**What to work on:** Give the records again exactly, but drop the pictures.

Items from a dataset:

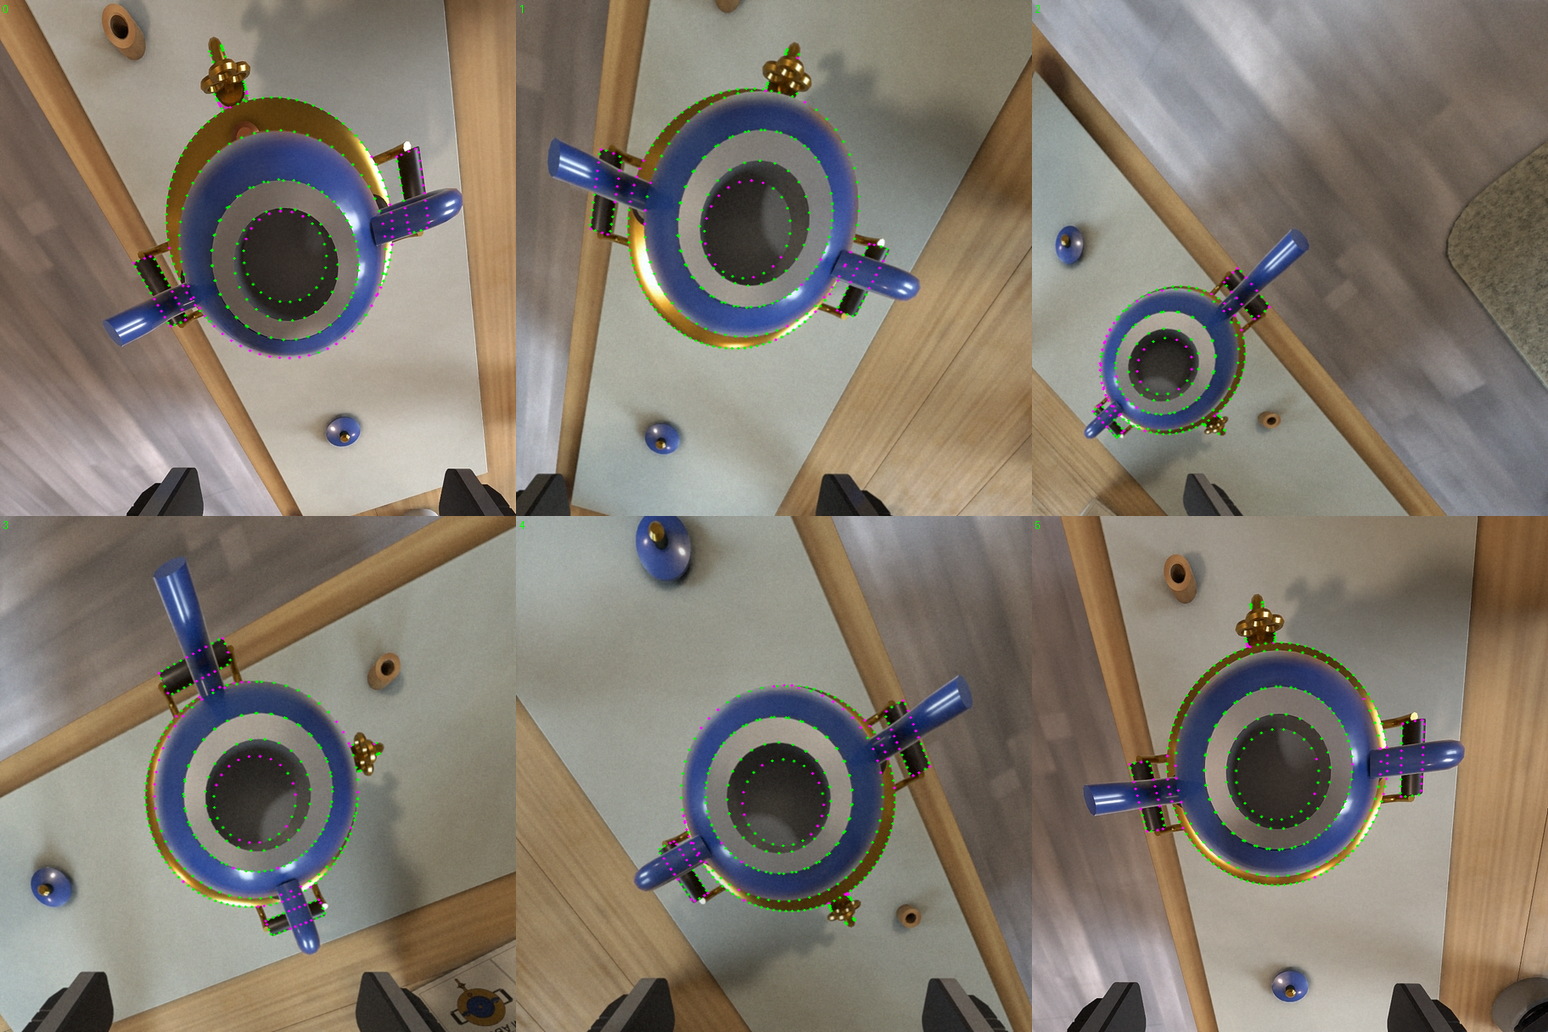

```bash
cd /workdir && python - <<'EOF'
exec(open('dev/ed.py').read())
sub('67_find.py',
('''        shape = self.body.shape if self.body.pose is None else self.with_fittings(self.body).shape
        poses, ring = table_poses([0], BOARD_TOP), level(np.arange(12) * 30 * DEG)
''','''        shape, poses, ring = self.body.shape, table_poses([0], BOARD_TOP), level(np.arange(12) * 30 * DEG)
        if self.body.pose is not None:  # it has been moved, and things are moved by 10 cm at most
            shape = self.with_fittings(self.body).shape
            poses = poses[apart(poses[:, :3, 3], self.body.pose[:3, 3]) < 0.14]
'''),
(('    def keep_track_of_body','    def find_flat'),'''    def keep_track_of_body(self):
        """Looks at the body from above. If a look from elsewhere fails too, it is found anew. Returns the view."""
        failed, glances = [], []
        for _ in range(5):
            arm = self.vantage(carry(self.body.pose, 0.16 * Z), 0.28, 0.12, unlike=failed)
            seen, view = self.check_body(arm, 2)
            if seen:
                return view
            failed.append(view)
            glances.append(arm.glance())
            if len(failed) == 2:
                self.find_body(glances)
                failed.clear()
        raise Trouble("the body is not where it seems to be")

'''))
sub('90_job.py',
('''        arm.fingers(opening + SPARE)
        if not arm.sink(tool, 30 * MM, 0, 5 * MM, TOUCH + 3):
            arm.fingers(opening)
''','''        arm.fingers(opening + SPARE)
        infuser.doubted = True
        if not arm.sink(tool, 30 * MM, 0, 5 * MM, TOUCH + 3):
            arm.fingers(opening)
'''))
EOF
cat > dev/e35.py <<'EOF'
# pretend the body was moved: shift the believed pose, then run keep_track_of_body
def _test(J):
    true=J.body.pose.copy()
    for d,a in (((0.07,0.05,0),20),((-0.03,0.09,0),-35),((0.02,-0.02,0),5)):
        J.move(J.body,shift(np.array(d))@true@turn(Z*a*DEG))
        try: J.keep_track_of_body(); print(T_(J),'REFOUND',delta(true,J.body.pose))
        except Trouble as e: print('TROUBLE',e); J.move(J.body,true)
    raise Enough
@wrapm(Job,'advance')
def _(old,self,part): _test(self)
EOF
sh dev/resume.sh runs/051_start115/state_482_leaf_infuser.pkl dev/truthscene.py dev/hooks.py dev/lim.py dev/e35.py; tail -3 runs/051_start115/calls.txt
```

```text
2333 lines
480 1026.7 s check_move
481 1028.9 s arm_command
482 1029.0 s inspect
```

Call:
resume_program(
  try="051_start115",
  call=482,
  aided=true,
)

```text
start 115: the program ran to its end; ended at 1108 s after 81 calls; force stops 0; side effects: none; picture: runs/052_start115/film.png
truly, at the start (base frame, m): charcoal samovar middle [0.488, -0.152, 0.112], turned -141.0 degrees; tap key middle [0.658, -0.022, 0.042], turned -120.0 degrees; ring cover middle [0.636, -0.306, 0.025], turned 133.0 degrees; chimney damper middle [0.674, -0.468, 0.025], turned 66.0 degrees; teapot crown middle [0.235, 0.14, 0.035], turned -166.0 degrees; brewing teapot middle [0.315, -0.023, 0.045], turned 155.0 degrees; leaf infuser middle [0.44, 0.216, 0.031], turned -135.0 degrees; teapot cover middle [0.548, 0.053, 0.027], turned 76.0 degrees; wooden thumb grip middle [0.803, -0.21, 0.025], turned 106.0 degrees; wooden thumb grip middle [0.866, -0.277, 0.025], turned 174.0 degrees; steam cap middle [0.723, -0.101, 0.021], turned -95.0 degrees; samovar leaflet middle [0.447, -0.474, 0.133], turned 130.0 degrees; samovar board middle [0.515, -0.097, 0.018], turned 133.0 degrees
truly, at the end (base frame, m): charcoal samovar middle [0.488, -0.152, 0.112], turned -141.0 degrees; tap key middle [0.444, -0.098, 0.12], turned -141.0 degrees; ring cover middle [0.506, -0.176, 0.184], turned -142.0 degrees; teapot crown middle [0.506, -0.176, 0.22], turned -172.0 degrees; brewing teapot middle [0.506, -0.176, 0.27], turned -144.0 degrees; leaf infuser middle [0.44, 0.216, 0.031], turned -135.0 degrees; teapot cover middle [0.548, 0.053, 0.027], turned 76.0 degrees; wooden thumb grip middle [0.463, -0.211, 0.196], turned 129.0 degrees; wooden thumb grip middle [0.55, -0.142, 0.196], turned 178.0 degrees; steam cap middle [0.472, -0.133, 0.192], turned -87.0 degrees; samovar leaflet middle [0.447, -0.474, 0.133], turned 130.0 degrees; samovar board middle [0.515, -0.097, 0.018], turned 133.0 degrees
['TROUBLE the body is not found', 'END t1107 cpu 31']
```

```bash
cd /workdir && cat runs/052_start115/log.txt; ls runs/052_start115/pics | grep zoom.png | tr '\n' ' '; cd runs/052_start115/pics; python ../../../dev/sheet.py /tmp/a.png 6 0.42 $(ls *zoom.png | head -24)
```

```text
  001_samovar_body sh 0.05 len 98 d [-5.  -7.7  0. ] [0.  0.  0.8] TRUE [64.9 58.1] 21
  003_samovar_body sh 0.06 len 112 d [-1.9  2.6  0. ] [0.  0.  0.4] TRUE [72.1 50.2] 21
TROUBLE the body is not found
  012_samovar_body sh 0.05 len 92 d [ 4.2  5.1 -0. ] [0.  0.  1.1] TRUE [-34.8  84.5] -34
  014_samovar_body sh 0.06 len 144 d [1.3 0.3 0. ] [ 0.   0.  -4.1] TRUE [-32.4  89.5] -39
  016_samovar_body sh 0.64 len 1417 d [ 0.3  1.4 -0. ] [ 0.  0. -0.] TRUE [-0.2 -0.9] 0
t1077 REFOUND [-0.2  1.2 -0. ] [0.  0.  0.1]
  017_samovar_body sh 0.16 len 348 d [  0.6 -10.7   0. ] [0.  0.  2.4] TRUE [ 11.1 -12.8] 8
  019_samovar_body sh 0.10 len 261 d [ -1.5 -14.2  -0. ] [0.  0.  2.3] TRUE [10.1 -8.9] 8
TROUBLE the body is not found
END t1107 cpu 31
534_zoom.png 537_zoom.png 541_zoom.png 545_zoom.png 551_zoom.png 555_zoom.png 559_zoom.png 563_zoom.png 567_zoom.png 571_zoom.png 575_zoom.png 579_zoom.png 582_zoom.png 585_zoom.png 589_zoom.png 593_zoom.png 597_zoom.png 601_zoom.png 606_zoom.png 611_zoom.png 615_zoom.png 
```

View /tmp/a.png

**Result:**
```bash
cd /workdir && python - <<'EOF'
exec(open('dev/ed.py').read())
sub('67_find.py',
('''        shape = self.body.shape if self.body.pose is None else self.with_fittings(self.body).shape
        poses, ring = table_poses([0], BOARD_TOP), level(np.arange(12) * 30 * DEG)
''','''        shape, poses, ring = self.body.shape, table_poses([0], BOARD_TOP), level(np.arange(12) * 30 * DEG)
        if self.body.pose is not None:  # it has been moved, and things are moved by 10 cm at most
            shape = self.with_fittings(self.body).shape
            poses = poses[apart(poses[:, :3, 3], self.body.pose[:3, 3]) < 0.14]
'''),
(('    def keep_track_of_body','    def find_flat'),'''    def keep_track_of_body(self):
        """Looks at the body from above. If a look from elsewhere fails too, it is found anew. Returns the view."""
        failed, glances = [], []
        for _ in range(5):
            arm = self.vantage(carry(self.body.pose, 0.16 * Z), 0.28, 0.12, unlike=failed)
            seen, view = self.check_body(arm, 2)
            if seen:
                return view
            failed.append(view)
            glances.append(arm.glance())
            if len(failed) == 2:
                self.find_body(glances)
                failed.clear()
        raise Trouble("the body is not where it seems to be")

'''))
sub('90_job.py',
('''        arm.fingers(opening + SPARE)
        if not arm.sink(tool, 30 * MM, 0, 5 * MM, TOUCH + 3):
            arm.fingers(opening)
''','''        arm.fingers(opening + SPARE)
        infuser.doubted = True
        if not arm.sink(tool, 30 * MM, 0, 5 * MM, TOUCH + 3):
            arm.fingers(opening)
'''))
EOF
cat > dev/e35.py <<'EOF'
# pretend the body was moved: shift the believed pose, then run keep_track_of_body
def _test(J):
    true=J.body.pose.copy()
    for d,a in (((0.07,0.05,0),20),((-0.03,0.09,0),-35),((0.02,-0.02,0),5)):
        J.move(J.body,shift(np.array(d))@true@turn(Z*a*DEG))
        try: J.keep_track_of_body(); print(T_(J),'REFOUND',delta(true,J.body.pose))
        except Trouble as e: print('TROUBLE',e); J.move(J.body,true)
    raise Enough
@wrapm(Job,'advance')
def _(old,self,part): _test(self)
EOF
sh dev/resume.sh runs/051_start115/state_482_leaf_infuser.pkl dev/truthscene.py dev/hooks.py dev/lim.py dev/e35.py; tail -3 runs/051_start115/calls.txt
```

```text
2333 lines
480 1026.7 s check_move
481 1028.9 s arm_command
482 1029.0 s inspect
```

Call:
resume_program(
  try="051_start115",
  call=482,
  aided=true,
)

```text
start 115: the program ran to its end; ended at 1108 s after 81 calls; force stops 0; side effects: none; picture: runs/052_start115/film.png
truly, at the start (base frame, m): charcoal samovar middle [0.488, -0.152, 0.112], turned -141.0 degrees; tap key middle [0.658, -0.022, 0.042], turned -120.0 degrees; ring cover middle [0.636, -0.306, 0.025], turned 133.0 degrees; chimney damper middle [0.674, -0.468, 0.025], turned 66.0 degrees; teapot crown middle [0.235, 0.14, 0.035], turned -166.0 degrees; brewing teapot middle [0.315, -0.023, 0.045], turned 155.0 degrees; leaf infuser middle [0.44, 0.216, 0.031], turned -135.0 degrees; teapot cover middle [0.548, 0.053, 0.027], turned 76.0 degrees; wooden thumb grip middle [0.803, -0.21, 0.025], turned 106.0 degrees; wooden thumb grip middle [0.866, -0.277, 0.025], turned 174.0 degrees; steam cap middle [0.723, -0.101, 0.021], turned -95.0 degrees; samovar leaflet middle [0.447, -0.474, 0.133], turned 130.0 degrees; samovar board middle [0.515, -0.097, 0.018], turned 133.0 degrees
truly, at the end (base frame, m): charcoal samovar middle [0.488, -0.152, 0.112], turned -141.0 degrees; tap key middle [0.444, -0.098, 0.12], turned -141.0 degrees; ring cover middle [0.506, -0.176, 0.184], turned -142.0 degrees; teapot crown middle [0.506, -0.176, 0.22], turned -172.0 degrees; brewing teapot middle [0.506, -0.176, 0.27], turned -144.0 degrees; leaf infuser middle [0.44, 0.216, 0.031], turned -135.0 degrees; teapot cover middle [0.548, 0.053, 0.027], turned 76.0 degrees; wooden thumb grip middle [0.463, -0.211, 0.196], turned 129.0 degrees; wooden thumb grip middle [0.55, -0.142, 0.196], turned 178.0 degrees; steam cap middle [0.472, -0.133, 0.192], turned -87.0 degrees; samovar leaflet middle [0.447, -0.474, 0.133], turned 130.0 degrees; samovar board middle [0.515, -0.097, 0.018], turned 133.0 degrees
['TROUBLE the body is not found', 'END t1107 cpu 31']
```

```bash
cd /workdir && cat runs/052_start115/log.txt; ls runs/052_start115/pics | grep zoom.png | tr '\n' ' '; cd runs/052_start115/pics; python ../../../dev/sheet.py /tmp/a.png 6 0.42 $(ls *zoom.png | head -24)
```

```text
  001_samovar_body sh 0.05 len 98 d [-5.  -7.7  0. ] [0.  0.  0.8] TRUE [64.9 58.1] 21
  003_samovar_body sh 0.06 len 112 d [-1.9  2.6  0. ] [0.  0.  0.4] TRUE [72.1 50.2] 21
TROUBLE the body is not found
  012_samovar_body sh 0.05 len 92 d [ 4.2  5.1 -0. ] [0.  0.  1.1] TRUE [-34.8  84.5] -34
  014_samovar_body sh 0.06 len 144 d [1.3 0.3 0. ] [ 0.   0.  -4.1] TRUE [-32.4  89.5] -39
  016_samovar_body sh 0.64 len 1417 d [ 0.3  1.4 -0. ] [ 0.  0. -0.] TRUE [-0.2 -0.9] 0
t1077 REFOUND [-0.2  1.2 -0. ] [0.  0.  0.1]
  017_samovar_body sh 0.16 len 348 d [  0.6 -10.7   0. ] [0.  0.  2.4] TRUE [ 11.1 -12.8] 8
  019_samovar_body sh 0.10 len 261 d [ -1.5 -14.2  -0. ] [0.  0.  2.3] TRUE [10.1 -8.9] 8
TROUBLE the body is not found
END t1107 cpu 31
534_zoom.png 537_zoom.png 541_zoom.png 545_zoom.png 551_zoom.png 555_zoom.png 559_zoom.png 563_zoom.png 567_zoom.png 571_zoom.png 575_zoom.png 579_zoom.png 582_zoom.png 585_zoom.png 589_zoom.png 593_zoom.png 597_zoom.png 601_zoom.png 606_zoom.png 611_zoom.png 615_zoom.png 
```

View /tmp/a.png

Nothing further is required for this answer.